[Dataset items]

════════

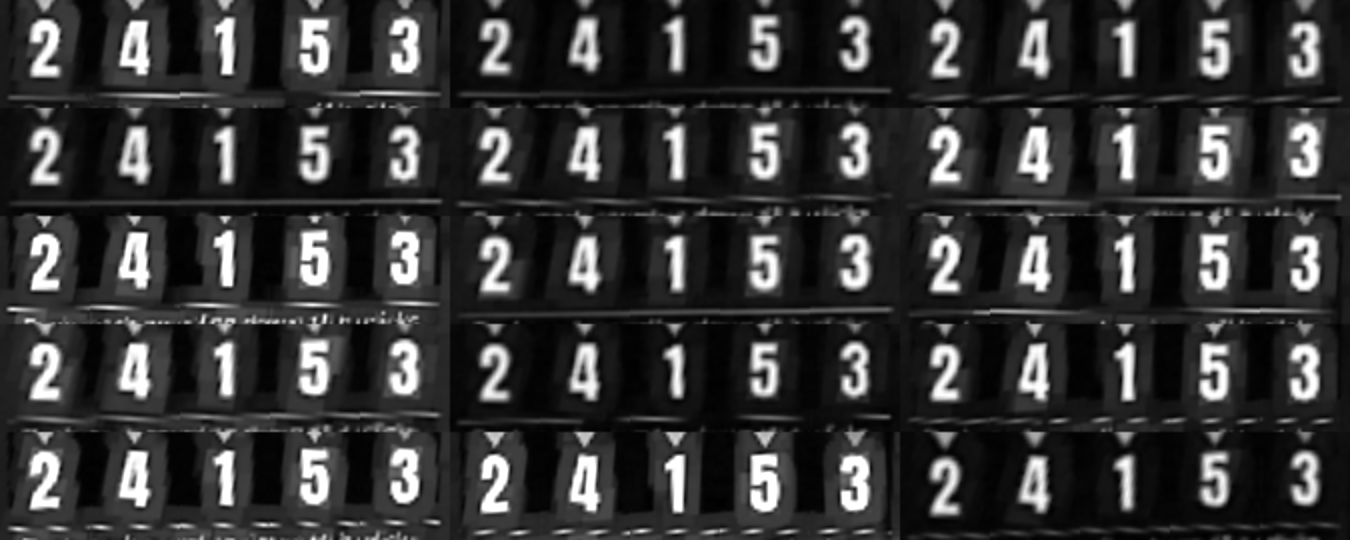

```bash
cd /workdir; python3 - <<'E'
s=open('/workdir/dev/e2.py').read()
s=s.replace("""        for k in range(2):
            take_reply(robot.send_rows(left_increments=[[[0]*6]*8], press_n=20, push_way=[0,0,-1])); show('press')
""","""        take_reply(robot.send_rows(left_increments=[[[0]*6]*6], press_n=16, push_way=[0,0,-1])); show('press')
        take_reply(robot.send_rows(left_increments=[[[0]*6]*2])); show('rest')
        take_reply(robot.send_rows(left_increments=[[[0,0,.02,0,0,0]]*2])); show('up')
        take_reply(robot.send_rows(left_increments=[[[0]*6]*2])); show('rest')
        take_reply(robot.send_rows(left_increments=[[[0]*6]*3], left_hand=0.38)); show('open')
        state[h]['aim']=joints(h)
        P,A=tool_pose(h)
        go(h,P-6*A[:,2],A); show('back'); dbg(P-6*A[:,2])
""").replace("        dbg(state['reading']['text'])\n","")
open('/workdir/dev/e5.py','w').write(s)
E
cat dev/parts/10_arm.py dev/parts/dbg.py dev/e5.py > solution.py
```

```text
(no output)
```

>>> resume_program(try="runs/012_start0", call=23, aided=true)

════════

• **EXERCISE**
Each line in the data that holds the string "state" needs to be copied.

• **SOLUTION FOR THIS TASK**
        state[h]['aim']=joints(h)
""").replace("        dbg(state['reading']['text'])\n","")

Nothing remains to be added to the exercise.